Pendant qu'Echo m'apprenait à fabriquer des seringues avec des tongs, le premier échange de seringues financé par l'État ouvrait ses portes à Tacoma, dans l'État de Washington, non loin de l'endroit où j'ai grandi. Je ne l'ai découvert qu'en 1992, lorsque j'y suis retourné.

J'avais alors 18 ans et je vivais dans la rue à Olympie. J'avais abandonné le travail du sexe. Je vendais de la méthamphétamine et je distribuais des seringues gratuitement, parce que je les obtenais gratuitement.

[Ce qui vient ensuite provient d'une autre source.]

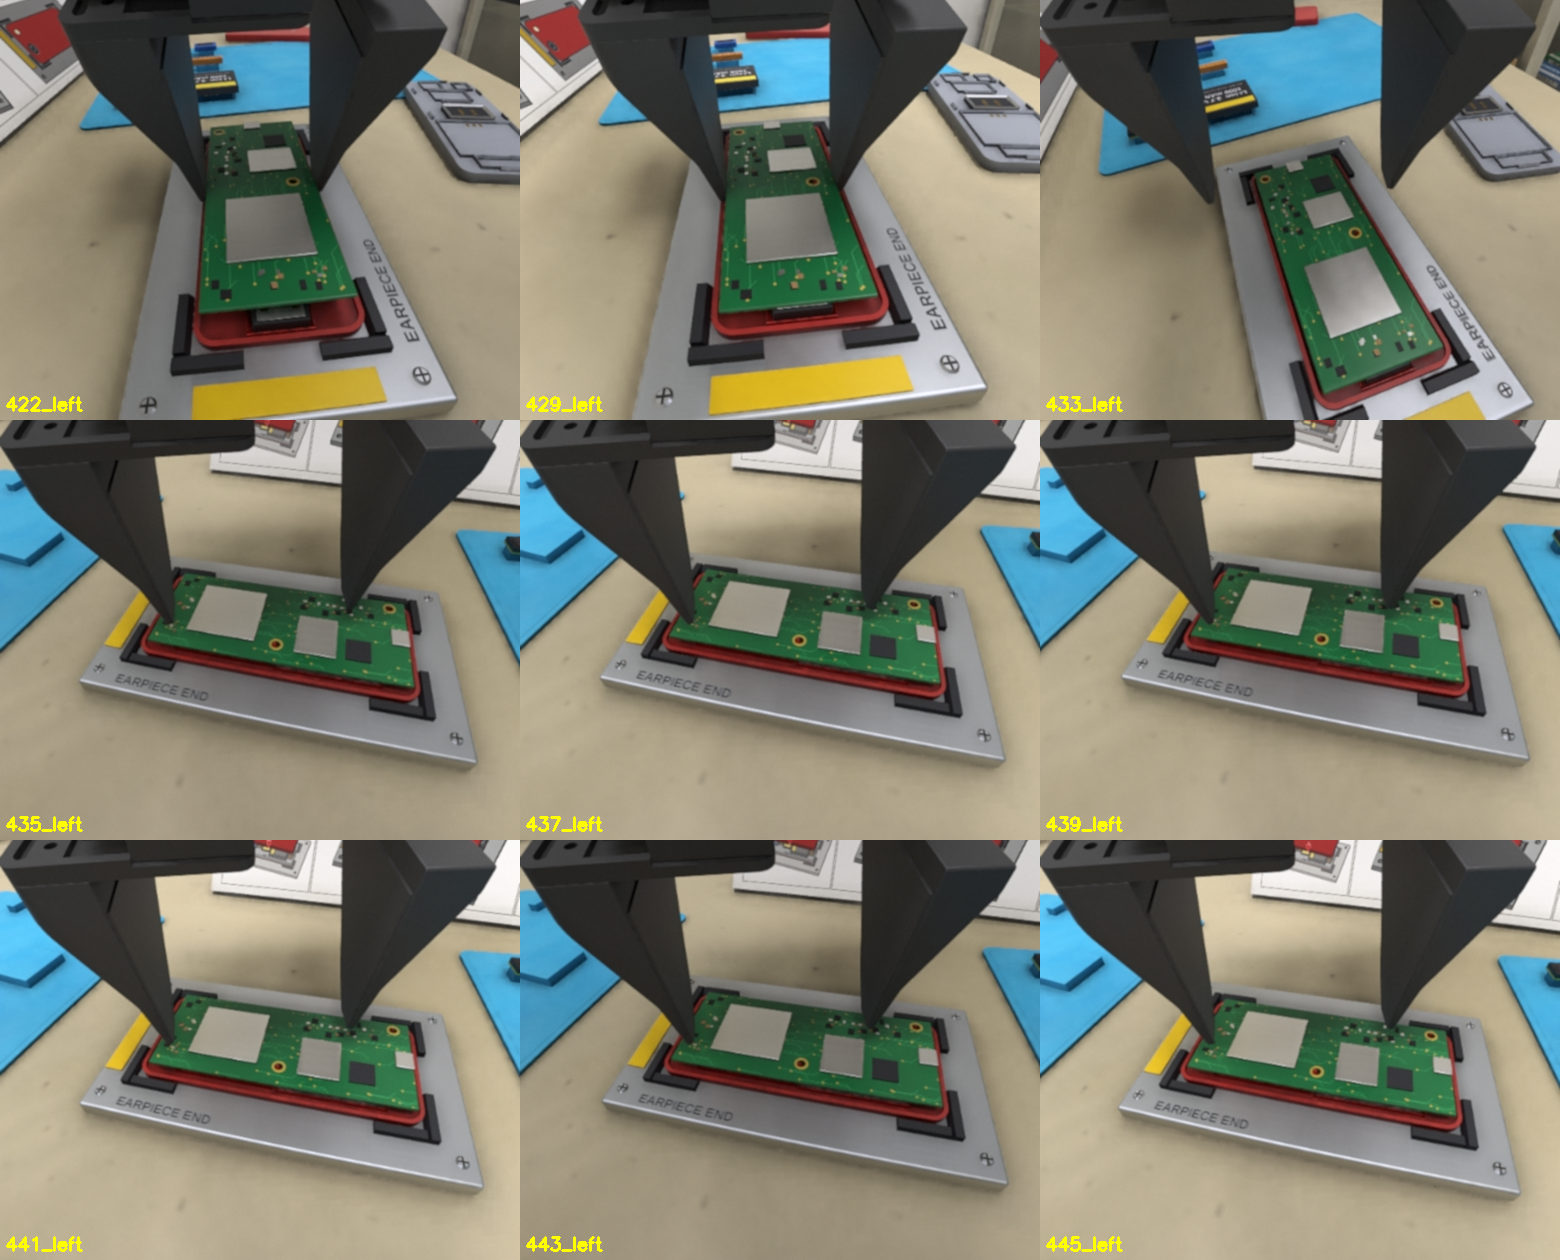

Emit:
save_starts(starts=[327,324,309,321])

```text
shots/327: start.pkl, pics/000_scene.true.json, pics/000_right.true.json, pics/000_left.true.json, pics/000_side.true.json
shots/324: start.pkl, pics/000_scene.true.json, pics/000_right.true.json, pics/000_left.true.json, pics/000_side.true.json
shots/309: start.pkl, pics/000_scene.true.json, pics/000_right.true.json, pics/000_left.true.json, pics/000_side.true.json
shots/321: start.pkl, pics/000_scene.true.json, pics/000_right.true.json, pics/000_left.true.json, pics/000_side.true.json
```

Des années plus tard, j'ai appris que l'homme qui les avait amenés était David Fawver, qui a fondé le projet Emma Goldman Youth & Homeless Outreach en 1998. Comme beaucoup de gens dans la rue à cette époque, je le connaissais sous le nom de Long Hair Dave. Il venait quelques soirs par semaine avec de nouveaux appareils que nous pouvions l'échanger contre nos anciens. Il avait aussi de l'eau de Javel, des réchauds, des petits flacons bleus d'eau stérile, des cotons, parfois des cravates et des tampons imbibés d'alcool. Il nous a parlé de la façon dont le VIH se transmettait et de ce que nous pouvions faire pour nous protéger les uns les autres.